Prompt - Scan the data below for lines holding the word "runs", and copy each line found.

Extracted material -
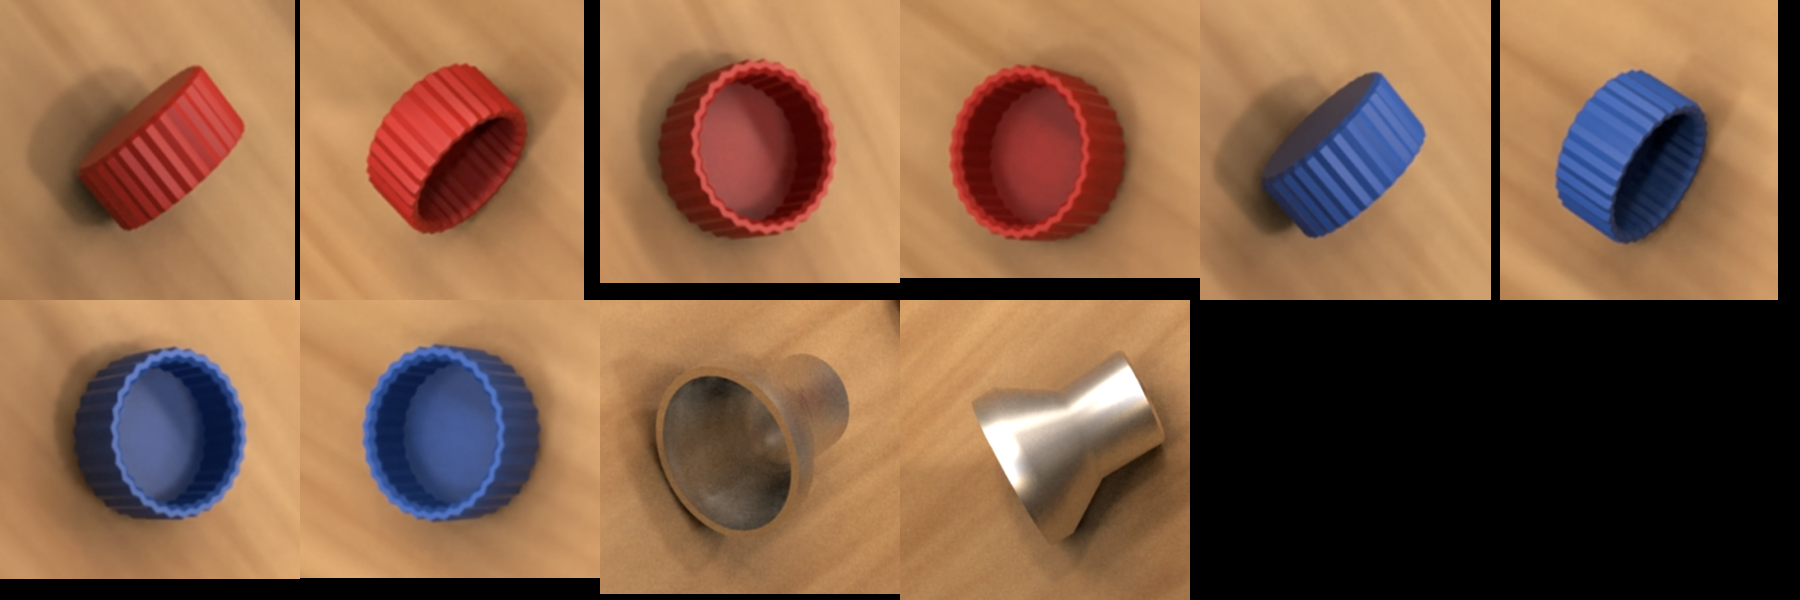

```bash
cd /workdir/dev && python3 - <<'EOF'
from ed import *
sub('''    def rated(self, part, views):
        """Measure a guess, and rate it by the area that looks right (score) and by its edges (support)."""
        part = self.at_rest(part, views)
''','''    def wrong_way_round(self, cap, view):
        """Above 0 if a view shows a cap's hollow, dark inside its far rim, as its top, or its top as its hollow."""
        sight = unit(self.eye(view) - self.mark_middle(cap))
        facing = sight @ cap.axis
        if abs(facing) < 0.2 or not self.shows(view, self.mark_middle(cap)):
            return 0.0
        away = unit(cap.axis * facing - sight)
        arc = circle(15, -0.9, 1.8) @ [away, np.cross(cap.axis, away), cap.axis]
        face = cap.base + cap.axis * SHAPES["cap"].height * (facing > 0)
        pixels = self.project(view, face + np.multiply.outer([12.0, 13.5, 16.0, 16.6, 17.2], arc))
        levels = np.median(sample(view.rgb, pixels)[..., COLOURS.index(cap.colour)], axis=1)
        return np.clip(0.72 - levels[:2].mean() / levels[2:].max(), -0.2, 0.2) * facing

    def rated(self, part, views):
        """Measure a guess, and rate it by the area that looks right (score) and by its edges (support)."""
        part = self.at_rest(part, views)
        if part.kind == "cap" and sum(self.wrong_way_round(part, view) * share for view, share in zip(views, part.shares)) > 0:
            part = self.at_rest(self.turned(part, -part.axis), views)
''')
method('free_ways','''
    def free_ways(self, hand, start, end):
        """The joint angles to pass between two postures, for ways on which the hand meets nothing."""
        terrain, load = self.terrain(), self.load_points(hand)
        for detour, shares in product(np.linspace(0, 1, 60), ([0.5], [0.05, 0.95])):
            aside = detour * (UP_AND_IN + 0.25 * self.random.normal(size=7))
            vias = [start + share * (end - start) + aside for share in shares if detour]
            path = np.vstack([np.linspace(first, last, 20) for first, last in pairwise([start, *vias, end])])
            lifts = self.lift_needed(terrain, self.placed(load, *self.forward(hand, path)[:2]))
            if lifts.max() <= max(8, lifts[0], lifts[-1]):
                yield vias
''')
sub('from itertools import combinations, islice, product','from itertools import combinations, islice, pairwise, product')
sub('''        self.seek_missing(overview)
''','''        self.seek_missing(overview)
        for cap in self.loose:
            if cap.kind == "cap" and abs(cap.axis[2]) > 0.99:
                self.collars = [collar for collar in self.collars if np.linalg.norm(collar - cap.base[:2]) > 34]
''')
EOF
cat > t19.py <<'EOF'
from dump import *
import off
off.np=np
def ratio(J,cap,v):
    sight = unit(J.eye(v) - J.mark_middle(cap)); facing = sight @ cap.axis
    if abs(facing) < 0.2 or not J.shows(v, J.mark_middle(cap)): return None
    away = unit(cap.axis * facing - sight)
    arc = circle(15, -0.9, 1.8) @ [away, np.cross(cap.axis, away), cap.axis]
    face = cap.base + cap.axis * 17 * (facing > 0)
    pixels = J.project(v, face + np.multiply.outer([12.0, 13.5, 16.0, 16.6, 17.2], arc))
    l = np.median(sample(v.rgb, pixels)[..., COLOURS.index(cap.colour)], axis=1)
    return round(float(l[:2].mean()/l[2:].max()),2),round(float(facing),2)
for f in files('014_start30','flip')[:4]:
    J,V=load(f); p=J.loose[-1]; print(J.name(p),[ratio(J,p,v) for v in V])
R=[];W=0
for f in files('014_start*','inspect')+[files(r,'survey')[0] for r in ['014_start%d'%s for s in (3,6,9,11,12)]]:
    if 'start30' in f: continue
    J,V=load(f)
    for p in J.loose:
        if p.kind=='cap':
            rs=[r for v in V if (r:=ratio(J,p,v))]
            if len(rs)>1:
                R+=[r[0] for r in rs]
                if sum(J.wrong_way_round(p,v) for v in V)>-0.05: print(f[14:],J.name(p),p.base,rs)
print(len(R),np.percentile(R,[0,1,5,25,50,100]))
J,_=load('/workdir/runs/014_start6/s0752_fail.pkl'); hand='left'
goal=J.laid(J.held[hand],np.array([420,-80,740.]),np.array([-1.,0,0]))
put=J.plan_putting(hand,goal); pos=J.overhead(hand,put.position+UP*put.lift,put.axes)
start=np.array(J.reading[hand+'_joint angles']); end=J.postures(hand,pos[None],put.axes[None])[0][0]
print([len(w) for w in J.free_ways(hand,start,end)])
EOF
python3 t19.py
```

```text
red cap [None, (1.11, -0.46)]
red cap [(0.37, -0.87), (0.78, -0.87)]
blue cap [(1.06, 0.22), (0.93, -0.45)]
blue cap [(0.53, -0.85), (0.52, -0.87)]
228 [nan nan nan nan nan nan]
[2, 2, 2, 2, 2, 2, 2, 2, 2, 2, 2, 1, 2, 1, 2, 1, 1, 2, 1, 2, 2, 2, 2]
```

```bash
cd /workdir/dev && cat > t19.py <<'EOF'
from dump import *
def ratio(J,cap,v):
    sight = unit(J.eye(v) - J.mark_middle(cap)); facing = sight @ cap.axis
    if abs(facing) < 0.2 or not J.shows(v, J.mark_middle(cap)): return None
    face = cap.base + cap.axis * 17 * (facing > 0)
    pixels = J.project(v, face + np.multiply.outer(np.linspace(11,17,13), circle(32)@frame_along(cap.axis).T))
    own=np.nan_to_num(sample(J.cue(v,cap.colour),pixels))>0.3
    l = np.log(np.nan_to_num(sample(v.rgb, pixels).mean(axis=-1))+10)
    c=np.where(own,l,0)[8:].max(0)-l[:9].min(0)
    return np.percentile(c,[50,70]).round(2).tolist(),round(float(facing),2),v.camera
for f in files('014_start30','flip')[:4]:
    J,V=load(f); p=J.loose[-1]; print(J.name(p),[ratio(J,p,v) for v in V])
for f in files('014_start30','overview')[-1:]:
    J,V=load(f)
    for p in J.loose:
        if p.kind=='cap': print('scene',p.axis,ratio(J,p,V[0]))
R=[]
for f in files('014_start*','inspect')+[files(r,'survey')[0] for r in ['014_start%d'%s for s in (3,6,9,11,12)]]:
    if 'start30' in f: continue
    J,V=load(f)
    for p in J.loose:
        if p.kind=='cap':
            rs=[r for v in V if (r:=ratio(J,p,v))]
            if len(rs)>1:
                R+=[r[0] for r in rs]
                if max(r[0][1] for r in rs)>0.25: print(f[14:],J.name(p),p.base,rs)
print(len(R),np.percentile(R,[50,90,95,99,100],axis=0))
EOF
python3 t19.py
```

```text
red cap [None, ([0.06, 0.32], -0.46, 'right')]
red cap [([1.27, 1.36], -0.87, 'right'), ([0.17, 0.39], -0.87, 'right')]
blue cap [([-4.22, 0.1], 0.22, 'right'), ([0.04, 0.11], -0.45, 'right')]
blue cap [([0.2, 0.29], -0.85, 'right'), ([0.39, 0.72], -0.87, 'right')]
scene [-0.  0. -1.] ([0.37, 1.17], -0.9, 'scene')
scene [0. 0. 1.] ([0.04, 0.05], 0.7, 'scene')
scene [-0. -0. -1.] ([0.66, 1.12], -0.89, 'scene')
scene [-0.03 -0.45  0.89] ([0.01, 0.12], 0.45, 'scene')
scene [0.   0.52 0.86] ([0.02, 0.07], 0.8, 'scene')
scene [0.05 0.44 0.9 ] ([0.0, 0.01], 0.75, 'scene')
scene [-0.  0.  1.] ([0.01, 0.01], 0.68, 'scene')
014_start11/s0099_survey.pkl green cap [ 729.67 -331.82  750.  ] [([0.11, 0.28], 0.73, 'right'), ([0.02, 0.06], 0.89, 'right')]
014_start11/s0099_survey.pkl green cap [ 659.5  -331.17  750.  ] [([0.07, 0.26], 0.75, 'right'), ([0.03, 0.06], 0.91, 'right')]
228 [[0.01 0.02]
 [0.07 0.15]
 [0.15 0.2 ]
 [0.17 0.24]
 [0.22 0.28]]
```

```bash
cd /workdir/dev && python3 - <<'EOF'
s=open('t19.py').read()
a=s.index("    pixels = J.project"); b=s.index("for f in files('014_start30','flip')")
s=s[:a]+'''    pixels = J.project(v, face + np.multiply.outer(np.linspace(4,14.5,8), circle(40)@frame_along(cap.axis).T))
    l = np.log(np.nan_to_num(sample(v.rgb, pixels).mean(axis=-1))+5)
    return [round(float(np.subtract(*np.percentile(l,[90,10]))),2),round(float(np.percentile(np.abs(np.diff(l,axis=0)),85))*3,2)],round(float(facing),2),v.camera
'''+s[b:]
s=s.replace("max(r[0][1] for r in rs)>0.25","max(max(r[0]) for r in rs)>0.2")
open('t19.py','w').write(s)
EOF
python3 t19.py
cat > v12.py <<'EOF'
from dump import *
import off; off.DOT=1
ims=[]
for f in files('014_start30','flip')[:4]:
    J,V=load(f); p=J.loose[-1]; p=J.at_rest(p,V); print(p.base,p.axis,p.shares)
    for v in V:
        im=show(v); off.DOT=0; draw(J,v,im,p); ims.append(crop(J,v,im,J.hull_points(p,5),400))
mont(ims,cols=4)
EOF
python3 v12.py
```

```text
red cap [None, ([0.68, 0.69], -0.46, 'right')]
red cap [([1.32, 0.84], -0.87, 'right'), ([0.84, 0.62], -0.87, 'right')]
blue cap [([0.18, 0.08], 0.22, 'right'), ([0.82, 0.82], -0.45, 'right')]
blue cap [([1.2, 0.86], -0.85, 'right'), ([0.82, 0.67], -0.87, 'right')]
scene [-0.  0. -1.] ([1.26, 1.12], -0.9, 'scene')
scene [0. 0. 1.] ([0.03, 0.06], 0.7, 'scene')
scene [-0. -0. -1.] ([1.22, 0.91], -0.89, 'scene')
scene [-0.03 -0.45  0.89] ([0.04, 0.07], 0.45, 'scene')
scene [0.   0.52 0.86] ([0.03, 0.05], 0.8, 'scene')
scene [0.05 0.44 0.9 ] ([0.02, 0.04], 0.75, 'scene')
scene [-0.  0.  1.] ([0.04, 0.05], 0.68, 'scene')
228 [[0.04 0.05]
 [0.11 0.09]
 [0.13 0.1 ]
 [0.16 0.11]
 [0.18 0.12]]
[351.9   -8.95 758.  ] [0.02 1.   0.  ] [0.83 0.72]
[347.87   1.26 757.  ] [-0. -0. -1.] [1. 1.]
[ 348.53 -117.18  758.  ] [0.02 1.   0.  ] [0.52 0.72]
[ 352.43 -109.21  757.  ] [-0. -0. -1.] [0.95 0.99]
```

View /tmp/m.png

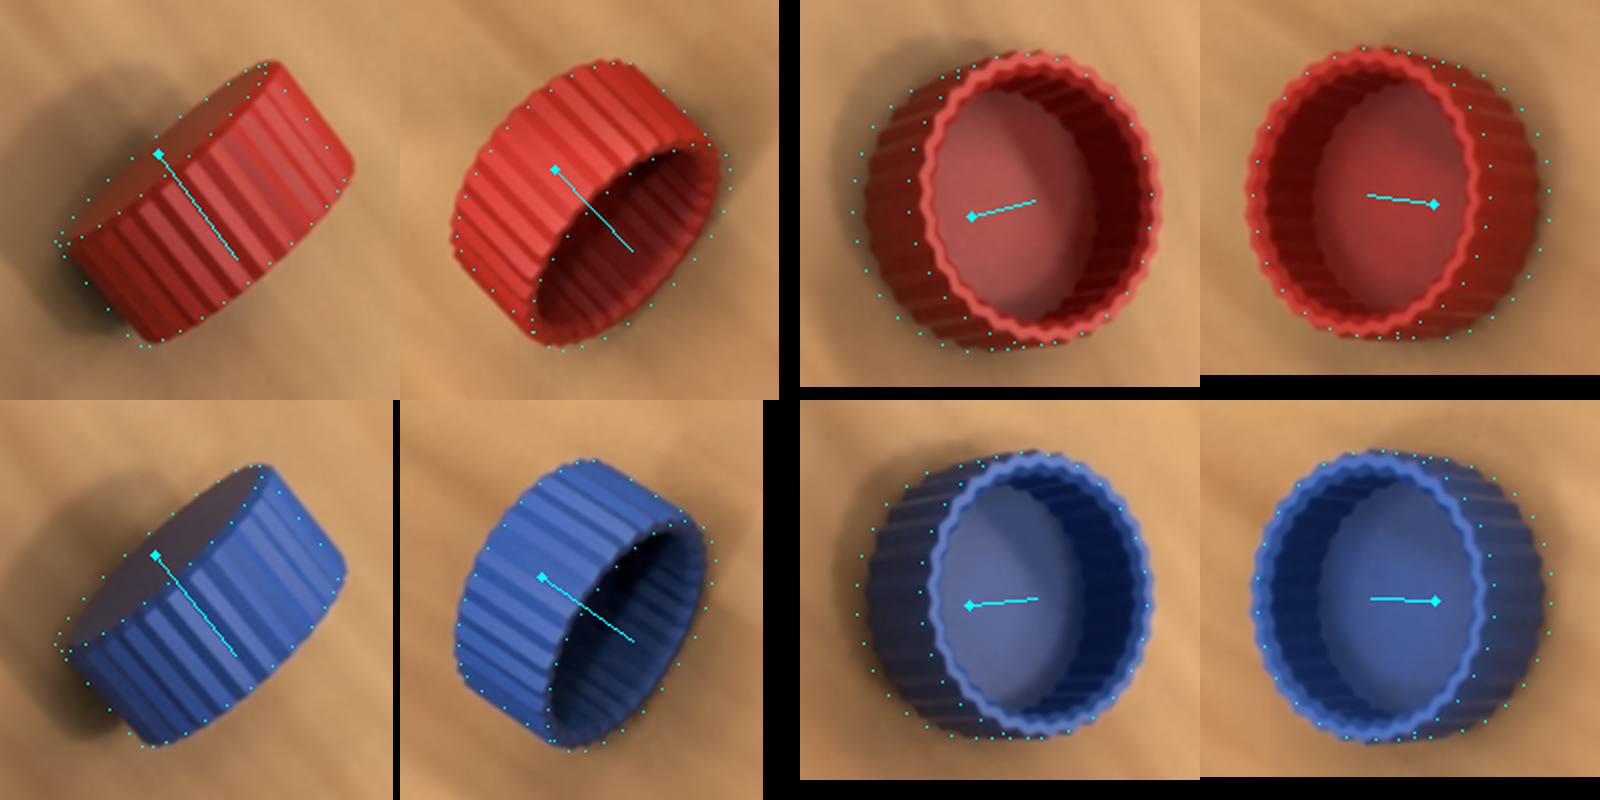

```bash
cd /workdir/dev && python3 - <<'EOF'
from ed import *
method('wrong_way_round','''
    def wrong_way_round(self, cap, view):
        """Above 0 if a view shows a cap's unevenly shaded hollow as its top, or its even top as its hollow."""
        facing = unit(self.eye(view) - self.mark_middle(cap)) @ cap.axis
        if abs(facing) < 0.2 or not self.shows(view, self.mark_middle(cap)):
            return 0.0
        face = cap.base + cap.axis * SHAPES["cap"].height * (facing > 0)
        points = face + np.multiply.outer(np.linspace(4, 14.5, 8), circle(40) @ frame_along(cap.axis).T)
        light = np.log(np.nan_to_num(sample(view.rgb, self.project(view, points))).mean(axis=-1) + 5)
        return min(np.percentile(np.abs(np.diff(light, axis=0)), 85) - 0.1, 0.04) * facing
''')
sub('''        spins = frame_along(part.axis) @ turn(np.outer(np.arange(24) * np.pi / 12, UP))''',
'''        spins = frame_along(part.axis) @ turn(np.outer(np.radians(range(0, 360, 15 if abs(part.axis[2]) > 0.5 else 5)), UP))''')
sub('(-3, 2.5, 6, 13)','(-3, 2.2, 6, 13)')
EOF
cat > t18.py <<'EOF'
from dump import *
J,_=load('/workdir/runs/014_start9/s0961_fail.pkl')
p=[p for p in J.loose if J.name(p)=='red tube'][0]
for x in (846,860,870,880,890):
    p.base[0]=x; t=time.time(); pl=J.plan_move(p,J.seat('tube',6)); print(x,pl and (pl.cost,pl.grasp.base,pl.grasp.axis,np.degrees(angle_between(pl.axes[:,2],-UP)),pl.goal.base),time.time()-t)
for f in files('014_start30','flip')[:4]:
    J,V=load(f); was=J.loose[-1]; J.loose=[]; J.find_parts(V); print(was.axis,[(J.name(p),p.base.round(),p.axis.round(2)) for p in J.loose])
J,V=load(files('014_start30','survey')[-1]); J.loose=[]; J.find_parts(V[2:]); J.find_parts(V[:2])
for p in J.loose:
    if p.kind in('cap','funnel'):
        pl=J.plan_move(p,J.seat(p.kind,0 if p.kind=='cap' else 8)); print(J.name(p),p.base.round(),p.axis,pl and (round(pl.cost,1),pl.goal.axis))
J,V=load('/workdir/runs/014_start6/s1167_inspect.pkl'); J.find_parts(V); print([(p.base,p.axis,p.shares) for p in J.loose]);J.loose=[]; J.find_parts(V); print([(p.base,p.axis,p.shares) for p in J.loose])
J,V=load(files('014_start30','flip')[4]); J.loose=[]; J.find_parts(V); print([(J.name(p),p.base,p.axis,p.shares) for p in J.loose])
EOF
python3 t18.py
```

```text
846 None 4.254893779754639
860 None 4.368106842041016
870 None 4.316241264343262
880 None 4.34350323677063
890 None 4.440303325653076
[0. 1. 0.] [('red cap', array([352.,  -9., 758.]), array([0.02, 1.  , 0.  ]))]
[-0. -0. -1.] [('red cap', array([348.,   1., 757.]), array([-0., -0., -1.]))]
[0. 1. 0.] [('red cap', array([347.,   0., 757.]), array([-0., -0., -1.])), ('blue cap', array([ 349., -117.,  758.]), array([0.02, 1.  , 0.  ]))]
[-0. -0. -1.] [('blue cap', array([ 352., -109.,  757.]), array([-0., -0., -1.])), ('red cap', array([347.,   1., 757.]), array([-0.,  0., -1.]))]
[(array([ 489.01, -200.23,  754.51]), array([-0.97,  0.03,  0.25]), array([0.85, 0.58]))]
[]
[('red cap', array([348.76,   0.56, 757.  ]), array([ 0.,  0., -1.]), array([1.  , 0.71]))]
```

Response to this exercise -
J,_=load('/workdir/runs/014_start6/s0752_fail.pkl'); hand='left'
J,_=load('/workdir/runs/014_start9/s0961_fail.pkl')
J,V=load('/workdir/runs/014_start6/s1167_inspect.pkl'); J.find_parts(V); print([(p.base,p.axis,p.shares) for p in J.loose]);J.loose=[]; J.find_parts(V); print([(p.base,p.axis,p.shares) for p in J.loose])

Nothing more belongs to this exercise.